No entanto, tramita no Congresso Nacional uma proposta de autoria do deputado Paulo Bornhausen (DEM-SC) que pretende alterar as regras do FGTS, permitindo a movimentação de até 40% do saldo do fundo para o pagamento de dívidas.

O que pode parecer interessante para o trabalhador, sobretudo para aqueles com elevado grau de endividamento, deve ser olhado com sérias restrições. A primeira e mais óbvia é que se altera profundamente a razão da existência do fundo. Ao utilizar recursos para o pagamento de dívidas no curto prazo, o trabalhador estaria descapitalizando o seu patrimônio e tornando mais frágil a sua posição em relação às flutuações no nível de emprego. Nas regras atuais, a contribuição dos empregadores tem o objetivo claramente definido de proteger os empregados das flutuações econômicas. No longo prazo, os empregadores estariam dispostos a contribuir para um fundo do qual 40% seriam destinados ao pagamento de dívidas dos empregados?

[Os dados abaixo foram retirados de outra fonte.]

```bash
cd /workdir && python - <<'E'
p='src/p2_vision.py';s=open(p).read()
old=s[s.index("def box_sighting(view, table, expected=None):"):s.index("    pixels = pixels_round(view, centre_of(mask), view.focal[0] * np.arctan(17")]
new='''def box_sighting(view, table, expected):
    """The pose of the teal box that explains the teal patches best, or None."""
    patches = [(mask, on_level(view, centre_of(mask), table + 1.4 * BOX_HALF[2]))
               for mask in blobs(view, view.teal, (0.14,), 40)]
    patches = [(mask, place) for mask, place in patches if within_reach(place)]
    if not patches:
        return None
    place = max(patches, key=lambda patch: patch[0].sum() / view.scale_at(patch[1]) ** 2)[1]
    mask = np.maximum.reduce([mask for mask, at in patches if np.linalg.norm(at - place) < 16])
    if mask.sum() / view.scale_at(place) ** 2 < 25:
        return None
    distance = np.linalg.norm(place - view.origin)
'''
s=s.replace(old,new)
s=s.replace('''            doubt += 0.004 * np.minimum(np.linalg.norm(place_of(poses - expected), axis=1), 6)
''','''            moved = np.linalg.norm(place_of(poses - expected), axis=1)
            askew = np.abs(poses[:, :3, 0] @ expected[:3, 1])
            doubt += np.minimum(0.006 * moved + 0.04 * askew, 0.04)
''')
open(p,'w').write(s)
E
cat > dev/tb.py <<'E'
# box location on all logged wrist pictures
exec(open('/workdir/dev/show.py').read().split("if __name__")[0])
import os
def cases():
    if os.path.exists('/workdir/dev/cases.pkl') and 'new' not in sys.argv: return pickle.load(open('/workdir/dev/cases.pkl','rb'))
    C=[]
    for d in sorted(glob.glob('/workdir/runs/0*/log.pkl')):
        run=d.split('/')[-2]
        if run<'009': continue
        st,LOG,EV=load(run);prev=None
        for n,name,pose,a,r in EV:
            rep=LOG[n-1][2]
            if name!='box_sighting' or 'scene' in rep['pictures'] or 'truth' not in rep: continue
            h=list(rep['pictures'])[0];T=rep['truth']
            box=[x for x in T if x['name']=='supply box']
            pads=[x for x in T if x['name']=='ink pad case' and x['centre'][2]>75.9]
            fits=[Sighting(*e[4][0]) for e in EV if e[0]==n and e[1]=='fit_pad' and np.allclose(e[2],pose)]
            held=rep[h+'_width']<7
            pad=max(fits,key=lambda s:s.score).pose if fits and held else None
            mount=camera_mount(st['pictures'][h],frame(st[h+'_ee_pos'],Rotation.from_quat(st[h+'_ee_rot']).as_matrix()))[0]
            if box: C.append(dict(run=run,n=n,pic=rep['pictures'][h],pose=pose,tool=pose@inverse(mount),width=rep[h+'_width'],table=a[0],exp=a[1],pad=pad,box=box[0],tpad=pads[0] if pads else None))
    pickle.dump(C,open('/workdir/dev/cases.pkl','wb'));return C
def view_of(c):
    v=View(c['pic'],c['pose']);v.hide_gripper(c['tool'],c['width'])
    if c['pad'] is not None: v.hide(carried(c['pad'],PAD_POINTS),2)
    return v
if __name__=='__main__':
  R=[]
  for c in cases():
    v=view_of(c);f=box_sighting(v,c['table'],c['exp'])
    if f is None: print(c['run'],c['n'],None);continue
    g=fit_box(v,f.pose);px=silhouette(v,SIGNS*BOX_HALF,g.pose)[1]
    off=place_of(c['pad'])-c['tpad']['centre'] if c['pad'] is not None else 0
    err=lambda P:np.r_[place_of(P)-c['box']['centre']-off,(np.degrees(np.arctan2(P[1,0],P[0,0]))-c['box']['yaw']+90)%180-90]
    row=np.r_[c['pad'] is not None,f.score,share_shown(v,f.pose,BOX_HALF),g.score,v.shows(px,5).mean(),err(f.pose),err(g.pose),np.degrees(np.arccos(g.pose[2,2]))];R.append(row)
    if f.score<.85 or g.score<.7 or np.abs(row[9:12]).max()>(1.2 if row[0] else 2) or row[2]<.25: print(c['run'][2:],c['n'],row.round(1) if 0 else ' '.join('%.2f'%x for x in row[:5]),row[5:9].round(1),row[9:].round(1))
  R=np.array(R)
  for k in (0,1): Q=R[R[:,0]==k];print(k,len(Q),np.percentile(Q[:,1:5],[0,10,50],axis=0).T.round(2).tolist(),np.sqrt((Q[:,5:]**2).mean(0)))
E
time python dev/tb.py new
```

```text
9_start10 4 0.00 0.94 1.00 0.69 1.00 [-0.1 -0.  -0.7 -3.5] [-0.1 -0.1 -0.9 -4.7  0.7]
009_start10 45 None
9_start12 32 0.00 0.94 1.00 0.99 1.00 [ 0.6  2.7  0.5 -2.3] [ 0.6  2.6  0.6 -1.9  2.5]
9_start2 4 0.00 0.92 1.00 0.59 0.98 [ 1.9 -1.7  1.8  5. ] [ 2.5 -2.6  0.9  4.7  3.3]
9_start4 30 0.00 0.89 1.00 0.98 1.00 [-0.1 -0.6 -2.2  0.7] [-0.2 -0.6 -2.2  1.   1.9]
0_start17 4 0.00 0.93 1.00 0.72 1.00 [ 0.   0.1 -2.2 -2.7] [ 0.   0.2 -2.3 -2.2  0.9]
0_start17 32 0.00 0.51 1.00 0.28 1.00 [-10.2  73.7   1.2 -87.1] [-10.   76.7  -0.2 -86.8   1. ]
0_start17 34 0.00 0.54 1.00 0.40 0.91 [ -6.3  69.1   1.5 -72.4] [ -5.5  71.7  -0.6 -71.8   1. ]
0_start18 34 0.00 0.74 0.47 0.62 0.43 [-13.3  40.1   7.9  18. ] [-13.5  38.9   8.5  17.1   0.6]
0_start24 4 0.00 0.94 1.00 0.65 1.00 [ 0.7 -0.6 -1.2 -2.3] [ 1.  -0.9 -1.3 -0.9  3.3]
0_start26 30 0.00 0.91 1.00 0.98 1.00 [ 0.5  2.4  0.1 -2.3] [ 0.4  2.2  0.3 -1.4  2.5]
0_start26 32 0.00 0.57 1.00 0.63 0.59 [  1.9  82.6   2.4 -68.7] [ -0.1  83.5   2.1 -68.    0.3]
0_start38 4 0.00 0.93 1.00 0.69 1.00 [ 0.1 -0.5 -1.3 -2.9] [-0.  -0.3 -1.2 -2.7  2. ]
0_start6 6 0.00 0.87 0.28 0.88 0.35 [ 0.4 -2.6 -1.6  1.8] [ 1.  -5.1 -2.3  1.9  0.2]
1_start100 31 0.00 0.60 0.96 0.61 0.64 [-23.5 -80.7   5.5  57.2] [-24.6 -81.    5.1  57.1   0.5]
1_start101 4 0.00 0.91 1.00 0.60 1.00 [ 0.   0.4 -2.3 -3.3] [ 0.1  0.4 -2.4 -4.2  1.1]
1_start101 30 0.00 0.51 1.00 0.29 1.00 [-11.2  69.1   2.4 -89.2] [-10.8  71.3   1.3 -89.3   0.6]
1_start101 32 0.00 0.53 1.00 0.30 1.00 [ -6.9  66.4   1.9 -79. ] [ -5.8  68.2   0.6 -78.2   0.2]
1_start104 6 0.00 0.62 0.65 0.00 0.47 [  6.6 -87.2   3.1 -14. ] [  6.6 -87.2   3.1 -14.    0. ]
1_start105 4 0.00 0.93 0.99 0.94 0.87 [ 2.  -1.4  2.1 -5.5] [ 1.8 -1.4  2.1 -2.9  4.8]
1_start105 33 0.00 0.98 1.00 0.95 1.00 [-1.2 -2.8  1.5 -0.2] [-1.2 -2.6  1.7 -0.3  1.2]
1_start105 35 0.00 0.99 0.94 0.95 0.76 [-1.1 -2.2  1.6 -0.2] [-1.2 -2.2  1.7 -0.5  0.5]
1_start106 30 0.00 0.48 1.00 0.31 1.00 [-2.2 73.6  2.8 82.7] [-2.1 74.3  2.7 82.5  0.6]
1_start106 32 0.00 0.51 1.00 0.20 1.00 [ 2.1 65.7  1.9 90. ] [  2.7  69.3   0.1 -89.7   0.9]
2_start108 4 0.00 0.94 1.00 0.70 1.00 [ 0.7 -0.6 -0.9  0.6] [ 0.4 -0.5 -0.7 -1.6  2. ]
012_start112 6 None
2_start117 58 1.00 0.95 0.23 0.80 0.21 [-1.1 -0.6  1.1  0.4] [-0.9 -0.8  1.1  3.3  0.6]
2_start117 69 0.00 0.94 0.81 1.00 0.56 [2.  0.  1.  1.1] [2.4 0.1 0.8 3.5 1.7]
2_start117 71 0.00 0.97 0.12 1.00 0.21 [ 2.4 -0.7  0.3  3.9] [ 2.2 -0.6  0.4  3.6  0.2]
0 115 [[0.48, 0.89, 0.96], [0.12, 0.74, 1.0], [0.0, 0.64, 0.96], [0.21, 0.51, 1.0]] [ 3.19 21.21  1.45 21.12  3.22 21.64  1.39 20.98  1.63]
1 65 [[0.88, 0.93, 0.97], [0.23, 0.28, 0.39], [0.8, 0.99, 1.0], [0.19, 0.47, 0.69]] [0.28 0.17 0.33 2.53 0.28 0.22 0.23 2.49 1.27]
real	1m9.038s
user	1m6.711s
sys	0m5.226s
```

Outro problema grave é que a alteração da regra incentivaria a geração de um novo ciclo de expansão de endividamento das famílias, atualmente em torno de 40% do PIB, recorde histórico para a economia brasileira. Há também outras implicações macroeconômicas relevantes. Vale lembrar que os recursos do FGTS são utilizados para promoção de investimentos em habitação, saneamento e infraestrutura econômica. A flexibilização das regras reduziria o volume, já escasso, de recursos disponíveis para investimentos nessas áreas, com impactos sociais e econômicos não desprezíveis.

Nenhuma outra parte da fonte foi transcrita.